Она пыталась возродиться через свое горе; она укрылась за тяжелой утратой, стремясь к большему уединению, испытывая отвращение к посторонним; стала более, чем когда-либо, замкнутой, привередливой дочерью Хилтона Фрина. Она всегда считала, что не похожа на Конни и Сару, что живет возвышенной, интеллектуальной жизнью.

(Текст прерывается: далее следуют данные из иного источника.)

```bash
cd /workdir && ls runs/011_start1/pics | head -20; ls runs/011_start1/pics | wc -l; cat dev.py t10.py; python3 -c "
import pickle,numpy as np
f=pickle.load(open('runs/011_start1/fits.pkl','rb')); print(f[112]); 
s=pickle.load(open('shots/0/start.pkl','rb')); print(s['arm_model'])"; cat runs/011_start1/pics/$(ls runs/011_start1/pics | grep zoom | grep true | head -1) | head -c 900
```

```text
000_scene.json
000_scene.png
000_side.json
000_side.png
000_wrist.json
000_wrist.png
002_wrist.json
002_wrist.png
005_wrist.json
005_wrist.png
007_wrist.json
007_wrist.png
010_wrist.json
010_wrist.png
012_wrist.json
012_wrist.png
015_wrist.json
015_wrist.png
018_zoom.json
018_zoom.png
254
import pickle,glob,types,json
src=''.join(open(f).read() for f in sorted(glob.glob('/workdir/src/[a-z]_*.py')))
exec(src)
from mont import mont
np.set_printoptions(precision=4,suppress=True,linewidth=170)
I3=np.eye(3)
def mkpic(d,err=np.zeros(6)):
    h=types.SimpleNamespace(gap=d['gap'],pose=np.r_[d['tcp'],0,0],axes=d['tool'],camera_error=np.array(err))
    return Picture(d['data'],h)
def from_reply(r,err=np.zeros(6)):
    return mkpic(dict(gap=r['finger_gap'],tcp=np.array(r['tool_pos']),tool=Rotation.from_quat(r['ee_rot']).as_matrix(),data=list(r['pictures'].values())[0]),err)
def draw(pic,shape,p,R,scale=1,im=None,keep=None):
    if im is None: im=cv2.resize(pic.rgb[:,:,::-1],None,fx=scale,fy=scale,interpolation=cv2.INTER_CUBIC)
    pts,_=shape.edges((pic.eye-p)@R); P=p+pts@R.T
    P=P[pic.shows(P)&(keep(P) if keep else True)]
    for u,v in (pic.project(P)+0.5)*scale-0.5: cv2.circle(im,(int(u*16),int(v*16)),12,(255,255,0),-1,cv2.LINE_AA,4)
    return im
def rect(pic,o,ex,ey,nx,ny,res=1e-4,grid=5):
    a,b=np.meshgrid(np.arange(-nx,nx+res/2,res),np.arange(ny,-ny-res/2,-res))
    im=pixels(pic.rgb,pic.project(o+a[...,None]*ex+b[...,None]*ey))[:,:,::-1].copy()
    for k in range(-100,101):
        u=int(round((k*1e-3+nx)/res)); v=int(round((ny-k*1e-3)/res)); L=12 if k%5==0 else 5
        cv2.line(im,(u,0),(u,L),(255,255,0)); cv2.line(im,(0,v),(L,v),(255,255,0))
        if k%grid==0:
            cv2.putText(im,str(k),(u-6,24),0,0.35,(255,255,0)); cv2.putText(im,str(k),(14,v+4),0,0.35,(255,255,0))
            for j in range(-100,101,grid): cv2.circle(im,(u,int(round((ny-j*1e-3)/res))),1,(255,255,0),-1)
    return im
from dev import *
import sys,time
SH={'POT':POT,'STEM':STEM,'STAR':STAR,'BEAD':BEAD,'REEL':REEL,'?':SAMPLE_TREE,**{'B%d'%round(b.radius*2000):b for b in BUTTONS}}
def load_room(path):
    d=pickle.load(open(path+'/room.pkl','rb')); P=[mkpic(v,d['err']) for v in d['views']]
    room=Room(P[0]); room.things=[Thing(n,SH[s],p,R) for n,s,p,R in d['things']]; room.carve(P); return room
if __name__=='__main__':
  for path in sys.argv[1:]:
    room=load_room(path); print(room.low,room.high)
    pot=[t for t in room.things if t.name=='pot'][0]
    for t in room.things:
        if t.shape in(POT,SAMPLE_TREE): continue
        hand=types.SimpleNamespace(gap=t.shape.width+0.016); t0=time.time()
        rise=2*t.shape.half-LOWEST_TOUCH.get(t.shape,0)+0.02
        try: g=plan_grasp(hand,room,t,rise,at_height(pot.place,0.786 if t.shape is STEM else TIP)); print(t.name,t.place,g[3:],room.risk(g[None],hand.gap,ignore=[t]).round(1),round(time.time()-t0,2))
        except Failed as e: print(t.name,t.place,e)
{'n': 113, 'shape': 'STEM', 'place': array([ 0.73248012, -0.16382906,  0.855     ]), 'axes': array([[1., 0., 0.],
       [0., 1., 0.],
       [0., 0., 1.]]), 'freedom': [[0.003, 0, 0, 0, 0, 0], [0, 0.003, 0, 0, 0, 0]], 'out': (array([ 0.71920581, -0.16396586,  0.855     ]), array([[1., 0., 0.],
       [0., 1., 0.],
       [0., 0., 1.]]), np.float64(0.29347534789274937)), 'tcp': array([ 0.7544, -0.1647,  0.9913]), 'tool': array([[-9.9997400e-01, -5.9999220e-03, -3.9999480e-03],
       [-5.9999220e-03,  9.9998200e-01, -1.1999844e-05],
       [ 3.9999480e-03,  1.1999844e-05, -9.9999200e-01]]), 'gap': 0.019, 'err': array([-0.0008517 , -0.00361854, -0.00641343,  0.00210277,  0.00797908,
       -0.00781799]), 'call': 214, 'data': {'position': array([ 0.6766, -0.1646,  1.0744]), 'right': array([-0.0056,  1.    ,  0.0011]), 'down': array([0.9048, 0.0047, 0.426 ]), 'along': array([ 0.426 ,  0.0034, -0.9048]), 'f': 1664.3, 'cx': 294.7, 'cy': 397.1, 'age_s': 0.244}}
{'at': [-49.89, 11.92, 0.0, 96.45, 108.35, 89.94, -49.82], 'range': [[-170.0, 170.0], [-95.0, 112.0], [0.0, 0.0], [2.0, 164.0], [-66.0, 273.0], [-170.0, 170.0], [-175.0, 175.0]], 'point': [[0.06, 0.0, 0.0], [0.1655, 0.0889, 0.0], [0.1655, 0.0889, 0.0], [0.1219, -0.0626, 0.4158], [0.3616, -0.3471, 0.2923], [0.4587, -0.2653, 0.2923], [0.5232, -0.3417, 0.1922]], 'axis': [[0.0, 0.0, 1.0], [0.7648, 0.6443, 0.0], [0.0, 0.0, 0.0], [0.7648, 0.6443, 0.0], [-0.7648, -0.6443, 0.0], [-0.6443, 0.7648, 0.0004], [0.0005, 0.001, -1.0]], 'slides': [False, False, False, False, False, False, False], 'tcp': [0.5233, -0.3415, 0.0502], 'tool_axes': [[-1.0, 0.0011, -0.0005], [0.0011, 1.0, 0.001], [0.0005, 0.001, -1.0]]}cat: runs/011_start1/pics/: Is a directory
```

Она обратилась к книгам, которые читала вместе с матерью – Данте, Браунингу, Карлейлю и Рёскину, биографиям великих людей, пытаясь пройти по следам своего потерянного «я», оживить забытую увлеченность. Но это оказалось бесполезным. Однажды она обнаружила, что снова и снова перечитывает первую главу «Кольца и Книги», не вникая в смысл, не вспоминая о ее горькой тайне. «‘And all a wonder and a wild desire’* – мама это любила».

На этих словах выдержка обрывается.